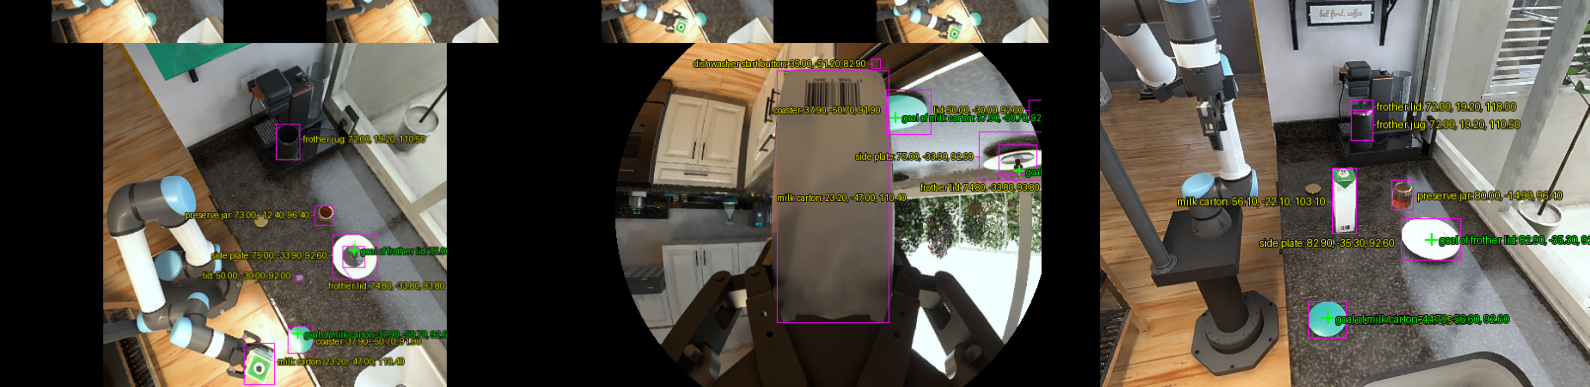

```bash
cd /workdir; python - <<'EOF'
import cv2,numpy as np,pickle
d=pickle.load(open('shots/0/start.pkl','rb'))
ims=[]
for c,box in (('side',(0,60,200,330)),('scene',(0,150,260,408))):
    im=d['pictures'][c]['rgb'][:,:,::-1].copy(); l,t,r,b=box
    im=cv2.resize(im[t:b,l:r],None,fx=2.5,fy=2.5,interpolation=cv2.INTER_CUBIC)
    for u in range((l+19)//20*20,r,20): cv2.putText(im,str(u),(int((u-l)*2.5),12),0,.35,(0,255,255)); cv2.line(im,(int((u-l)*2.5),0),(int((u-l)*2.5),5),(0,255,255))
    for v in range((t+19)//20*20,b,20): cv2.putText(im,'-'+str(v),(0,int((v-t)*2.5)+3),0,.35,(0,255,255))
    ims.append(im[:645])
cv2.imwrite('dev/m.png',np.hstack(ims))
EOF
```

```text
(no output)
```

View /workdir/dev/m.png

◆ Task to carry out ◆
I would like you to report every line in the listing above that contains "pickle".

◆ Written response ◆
import cv2,numpy as np,pickle
d=pickle.load(open('shots/0/start.pkl','rb'))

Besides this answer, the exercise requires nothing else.